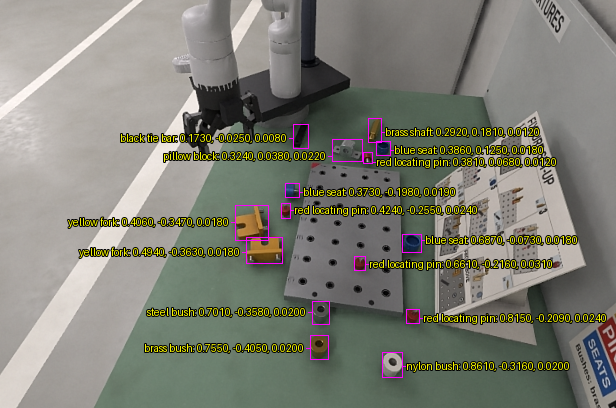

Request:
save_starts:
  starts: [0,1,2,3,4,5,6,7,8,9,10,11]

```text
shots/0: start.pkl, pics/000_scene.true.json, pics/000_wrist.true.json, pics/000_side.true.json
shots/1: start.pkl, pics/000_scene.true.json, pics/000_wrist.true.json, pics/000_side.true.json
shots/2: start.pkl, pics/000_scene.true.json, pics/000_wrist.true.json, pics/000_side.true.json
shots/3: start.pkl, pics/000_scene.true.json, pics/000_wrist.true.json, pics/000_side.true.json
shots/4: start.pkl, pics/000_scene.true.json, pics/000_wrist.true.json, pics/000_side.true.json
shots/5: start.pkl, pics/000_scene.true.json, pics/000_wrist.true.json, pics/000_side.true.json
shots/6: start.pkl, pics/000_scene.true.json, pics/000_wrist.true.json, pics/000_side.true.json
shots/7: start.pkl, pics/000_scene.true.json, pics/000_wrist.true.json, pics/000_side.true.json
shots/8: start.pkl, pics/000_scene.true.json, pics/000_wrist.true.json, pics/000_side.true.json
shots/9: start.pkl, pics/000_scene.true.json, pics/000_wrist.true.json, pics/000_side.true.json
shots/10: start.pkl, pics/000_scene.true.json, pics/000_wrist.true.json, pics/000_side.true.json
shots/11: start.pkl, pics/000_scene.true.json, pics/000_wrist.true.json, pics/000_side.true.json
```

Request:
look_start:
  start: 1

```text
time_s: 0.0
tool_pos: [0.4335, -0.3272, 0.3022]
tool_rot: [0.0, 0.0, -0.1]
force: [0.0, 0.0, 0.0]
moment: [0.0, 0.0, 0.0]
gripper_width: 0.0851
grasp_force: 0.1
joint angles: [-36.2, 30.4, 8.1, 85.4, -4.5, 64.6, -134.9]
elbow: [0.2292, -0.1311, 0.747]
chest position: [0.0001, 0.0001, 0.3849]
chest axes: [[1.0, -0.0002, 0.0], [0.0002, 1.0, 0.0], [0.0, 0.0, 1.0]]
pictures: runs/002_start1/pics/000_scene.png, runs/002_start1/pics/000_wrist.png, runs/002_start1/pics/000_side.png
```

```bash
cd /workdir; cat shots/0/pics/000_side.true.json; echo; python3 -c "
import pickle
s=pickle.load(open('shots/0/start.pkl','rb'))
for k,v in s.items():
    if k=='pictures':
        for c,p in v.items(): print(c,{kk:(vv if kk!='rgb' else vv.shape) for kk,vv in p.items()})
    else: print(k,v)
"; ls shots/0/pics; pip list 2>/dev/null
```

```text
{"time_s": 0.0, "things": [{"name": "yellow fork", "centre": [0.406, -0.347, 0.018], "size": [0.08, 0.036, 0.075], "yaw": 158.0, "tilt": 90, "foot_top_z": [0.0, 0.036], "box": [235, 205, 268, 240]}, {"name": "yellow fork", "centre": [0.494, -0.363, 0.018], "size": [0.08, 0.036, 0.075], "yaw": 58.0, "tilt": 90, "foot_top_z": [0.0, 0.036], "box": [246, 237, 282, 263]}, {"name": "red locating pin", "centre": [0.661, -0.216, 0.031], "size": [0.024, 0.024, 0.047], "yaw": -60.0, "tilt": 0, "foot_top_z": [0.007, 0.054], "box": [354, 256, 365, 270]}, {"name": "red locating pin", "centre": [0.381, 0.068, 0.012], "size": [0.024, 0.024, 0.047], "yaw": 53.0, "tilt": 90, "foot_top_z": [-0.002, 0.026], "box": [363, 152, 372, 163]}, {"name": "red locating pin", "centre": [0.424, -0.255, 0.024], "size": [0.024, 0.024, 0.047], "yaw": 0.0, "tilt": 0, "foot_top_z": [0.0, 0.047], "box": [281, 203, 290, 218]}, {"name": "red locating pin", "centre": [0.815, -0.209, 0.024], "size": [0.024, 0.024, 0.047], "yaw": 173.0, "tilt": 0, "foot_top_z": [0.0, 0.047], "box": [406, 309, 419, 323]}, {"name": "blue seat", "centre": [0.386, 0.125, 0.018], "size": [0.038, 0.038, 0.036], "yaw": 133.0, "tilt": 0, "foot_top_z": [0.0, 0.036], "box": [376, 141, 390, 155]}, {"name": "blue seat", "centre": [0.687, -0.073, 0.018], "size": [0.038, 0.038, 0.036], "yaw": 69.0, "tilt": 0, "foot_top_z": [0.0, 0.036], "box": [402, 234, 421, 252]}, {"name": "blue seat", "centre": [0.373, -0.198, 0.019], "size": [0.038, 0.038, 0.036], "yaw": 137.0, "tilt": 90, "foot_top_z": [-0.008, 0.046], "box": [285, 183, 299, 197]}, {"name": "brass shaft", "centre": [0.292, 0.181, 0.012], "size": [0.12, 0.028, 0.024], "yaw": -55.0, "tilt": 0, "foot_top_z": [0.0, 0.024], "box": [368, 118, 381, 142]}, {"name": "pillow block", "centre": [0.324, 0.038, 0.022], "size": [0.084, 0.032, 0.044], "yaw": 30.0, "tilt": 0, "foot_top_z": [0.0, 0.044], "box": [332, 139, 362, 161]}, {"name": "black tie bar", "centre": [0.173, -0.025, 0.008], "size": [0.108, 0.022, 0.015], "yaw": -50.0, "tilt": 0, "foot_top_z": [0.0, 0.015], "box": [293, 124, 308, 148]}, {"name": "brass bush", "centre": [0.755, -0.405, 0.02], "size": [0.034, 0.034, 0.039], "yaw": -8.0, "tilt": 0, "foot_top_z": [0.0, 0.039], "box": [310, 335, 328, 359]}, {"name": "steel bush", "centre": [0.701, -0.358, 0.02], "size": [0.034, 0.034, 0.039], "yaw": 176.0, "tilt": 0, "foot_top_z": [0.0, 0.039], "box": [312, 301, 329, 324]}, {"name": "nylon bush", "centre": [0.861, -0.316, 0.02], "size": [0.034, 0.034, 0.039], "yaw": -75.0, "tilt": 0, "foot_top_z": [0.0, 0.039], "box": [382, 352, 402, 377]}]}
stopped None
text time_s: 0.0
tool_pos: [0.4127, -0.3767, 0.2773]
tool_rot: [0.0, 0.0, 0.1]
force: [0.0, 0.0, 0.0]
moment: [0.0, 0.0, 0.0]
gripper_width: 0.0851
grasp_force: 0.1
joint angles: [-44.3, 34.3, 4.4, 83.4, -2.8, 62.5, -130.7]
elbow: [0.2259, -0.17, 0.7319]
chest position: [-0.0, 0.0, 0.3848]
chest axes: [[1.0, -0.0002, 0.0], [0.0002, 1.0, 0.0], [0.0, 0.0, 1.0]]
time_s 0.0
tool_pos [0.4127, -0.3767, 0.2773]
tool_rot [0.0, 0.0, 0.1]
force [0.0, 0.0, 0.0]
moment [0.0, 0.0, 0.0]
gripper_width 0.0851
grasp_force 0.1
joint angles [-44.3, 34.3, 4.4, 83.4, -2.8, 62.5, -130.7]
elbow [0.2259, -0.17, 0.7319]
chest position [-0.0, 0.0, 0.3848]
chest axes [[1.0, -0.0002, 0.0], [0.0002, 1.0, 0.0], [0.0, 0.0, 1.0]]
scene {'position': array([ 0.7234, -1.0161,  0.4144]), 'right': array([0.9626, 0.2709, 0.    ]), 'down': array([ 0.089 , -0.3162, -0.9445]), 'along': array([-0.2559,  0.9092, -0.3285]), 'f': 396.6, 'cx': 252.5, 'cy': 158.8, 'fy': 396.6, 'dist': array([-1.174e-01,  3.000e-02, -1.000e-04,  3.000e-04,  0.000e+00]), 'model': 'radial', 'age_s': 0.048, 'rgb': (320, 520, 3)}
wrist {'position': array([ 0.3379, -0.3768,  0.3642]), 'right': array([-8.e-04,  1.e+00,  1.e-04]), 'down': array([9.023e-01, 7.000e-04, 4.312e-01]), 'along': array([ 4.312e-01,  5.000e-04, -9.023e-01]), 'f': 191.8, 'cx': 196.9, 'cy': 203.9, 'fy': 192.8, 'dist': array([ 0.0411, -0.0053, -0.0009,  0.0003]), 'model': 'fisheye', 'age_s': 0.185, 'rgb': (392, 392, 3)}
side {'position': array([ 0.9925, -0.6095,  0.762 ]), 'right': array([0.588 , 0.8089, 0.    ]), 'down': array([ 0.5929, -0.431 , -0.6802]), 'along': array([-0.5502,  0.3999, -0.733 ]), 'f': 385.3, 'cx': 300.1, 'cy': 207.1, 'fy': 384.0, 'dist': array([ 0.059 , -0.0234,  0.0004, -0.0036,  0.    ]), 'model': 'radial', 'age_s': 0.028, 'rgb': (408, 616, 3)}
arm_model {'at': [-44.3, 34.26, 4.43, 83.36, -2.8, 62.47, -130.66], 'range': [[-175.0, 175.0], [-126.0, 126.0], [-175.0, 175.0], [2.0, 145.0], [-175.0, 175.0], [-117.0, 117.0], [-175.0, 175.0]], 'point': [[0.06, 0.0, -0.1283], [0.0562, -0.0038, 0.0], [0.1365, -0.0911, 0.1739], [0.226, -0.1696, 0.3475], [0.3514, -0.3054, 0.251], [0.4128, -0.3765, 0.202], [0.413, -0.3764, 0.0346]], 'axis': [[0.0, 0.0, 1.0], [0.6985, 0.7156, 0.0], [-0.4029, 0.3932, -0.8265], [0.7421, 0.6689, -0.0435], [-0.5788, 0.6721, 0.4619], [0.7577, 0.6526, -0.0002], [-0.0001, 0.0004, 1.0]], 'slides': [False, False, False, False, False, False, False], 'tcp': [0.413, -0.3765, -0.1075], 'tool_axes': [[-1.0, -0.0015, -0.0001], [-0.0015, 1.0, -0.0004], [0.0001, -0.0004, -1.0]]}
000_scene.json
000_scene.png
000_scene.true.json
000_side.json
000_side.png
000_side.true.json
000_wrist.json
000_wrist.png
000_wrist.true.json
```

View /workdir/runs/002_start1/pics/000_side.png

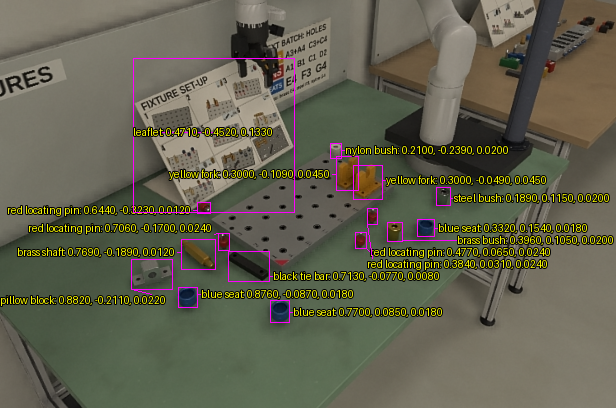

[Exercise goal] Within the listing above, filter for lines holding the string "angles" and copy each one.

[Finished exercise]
joint angles: [-36.2, 30.4, 8.1, 85.4, -4.5, 64.6, -134.9]
joint angles: [-44.3, 34.3, 4.4, 83.4, -2.8, 62.5, -130.7]
joint angles [-44.3, 34.3, 4.4, 83.4, -2.8, 62.5, -130.7]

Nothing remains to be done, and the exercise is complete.